A Comissão Europeia tenciona tornar a Europa o continente mais conectado até 2030, para que possamos aproveitar as oportunidades proporcionadas pela transição digital.
Para beneficiar das tecnologias digitais, da inovação e das oportunidades no mundo digital, é necessária uma ligação à Internet rápida e forte. A conectividade a gigabits é fundamental para a utilização de dispositivos conectados, a computação em nuvem, a realidade aumentada e virtual e a inteligência artificial para utilização pessoal ou industrial. Queremos que a Europa seja o continente mais conectado do mundo até 2030.
Conectividade a gigabits
Redes rápidas, seguras e eficientes são essenciais para que a Europa lidere a transição digital.
A fim de apoiar as necessidades crescentes de ligações muito rápidas, a Europa terá de investir, alargar e atualizar as suas infraestruturas para redes a gigabits em todo o mundo.
A UE definiu um rumo para a Década Digital de 2030: disponibilizar conectividade a gigabits a todos os cidadãos e empresas.
Novas ações para proporcionar conectividade a gigabits
O Regulamento Infraestruturas Gigabit entrou em vigor em maio de 2024. Visa reduzir os custos de uma implantação mais rápida de redes gigabit (≥ 1 Gbps) e melhorar a pegada ambiental das redes de comunicações eletrónicas.
A Recomendação Gigabit fornece orientações para que os reguladores nacionais utilizem os instrumentos à sua disposição para proteger a concorrência, incentivando simultaneamente uma implantação mais rápida da rede e recompensando os investimentos.
Conectividade: A espinha dorsal das ambições digitais da UE
Para nos mantermos à frente dos desenvolvimentos tecnológicos transformadores, temos de assegurar que estão criadas as infraestruturas adequadas e que o financiamento é adequado e eficaz.
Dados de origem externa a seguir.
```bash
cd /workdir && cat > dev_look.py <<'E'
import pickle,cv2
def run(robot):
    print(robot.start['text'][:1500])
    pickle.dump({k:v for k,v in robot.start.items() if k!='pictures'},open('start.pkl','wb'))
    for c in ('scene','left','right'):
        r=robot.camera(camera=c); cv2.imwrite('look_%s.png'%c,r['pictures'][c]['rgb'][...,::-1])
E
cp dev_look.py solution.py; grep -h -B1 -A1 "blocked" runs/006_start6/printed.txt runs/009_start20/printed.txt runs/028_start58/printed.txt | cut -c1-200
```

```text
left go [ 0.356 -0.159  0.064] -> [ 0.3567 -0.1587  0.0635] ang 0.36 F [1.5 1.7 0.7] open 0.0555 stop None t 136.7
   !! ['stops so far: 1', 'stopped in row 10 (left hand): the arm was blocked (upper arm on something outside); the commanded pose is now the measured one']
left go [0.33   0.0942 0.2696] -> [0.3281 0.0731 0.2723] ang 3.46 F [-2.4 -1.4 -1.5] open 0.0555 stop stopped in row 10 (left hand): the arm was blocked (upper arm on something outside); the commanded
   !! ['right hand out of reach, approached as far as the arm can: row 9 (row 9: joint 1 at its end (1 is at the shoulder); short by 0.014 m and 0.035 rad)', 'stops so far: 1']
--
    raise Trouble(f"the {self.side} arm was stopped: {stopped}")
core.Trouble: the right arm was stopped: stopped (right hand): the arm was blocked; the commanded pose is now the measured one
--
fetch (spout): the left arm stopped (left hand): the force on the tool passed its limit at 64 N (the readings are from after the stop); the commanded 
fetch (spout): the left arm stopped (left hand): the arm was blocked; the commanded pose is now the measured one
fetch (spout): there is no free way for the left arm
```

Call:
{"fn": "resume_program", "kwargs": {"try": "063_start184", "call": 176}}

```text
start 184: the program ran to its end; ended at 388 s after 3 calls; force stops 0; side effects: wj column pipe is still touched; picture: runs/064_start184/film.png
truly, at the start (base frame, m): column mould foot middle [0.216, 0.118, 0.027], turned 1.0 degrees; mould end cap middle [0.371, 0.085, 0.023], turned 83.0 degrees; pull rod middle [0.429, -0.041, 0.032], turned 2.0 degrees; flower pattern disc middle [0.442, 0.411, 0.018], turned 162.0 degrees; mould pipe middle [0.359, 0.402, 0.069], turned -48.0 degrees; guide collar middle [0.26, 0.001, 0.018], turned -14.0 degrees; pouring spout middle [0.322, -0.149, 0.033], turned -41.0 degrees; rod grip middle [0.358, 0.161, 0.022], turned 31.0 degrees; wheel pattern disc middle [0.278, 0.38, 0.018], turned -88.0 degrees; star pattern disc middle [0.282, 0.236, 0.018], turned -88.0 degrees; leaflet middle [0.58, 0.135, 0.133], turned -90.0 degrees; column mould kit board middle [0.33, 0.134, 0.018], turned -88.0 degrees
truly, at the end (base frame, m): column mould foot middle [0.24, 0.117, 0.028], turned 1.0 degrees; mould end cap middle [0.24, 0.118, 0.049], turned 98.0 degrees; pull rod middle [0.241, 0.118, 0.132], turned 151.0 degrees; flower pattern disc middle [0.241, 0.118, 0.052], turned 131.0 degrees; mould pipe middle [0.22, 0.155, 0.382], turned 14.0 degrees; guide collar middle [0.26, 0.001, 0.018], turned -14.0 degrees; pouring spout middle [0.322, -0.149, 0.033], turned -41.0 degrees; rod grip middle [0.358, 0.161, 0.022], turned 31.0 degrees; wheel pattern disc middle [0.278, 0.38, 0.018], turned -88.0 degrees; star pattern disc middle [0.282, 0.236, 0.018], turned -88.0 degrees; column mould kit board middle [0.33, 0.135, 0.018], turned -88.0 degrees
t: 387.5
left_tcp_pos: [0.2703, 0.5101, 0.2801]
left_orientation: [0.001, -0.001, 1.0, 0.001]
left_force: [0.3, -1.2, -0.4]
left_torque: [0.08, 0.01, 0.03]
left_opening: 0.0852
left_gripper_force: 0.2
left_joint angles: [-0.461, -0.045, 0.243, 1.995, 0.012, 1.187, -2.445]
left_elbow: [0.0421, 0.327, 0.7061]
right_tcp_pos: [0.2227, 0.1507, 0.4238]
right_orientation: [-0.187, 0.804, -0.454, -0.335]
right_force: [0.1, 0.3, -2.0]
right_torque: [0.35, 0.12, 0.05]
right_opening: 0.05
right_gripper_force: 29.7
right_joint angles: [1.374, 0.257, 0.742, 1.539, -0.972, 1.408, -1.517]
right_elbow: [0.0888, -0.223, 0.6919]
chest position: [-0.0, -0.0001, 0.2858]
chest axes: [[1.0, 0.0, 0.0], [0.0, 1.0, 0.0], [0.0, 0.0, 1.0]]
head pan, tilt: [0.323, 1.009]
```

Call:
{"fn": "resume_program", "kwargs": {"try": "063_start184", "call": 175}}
Uma conectividade rápida, segura e generalizada é essencial para a implantação das tecnologias que nos levarão ao mundo de amanhã.
Mobilidade conectada
Cuidados de saúde personalizados/telemedicina
Inteligência artificial
Internet das Coisas (IoT)
Computação em nuvem
Edifícios inteligentes
Computação periférica
Fábricas inteligentes
Metas para 2030
Conectividade a gigabits para todos
Conectividade de alta velocidade (pelo menos 5G) em todo o lado
10 000 nós de borda da nuvem para acesso rápido a dados
Computação quântica da UE até 2025
A UE produzirá 20 % dos semicondutores a nível mundial
Livro Branco: Como satisfazer as necessidades da Europa em matéria de infraestruturas digitais
O Livro Branco sobre as infraestruturas digitais de amanhã define os cenários para alcançar os nossos objetivos de conectividade antes que seja demasiado tarde.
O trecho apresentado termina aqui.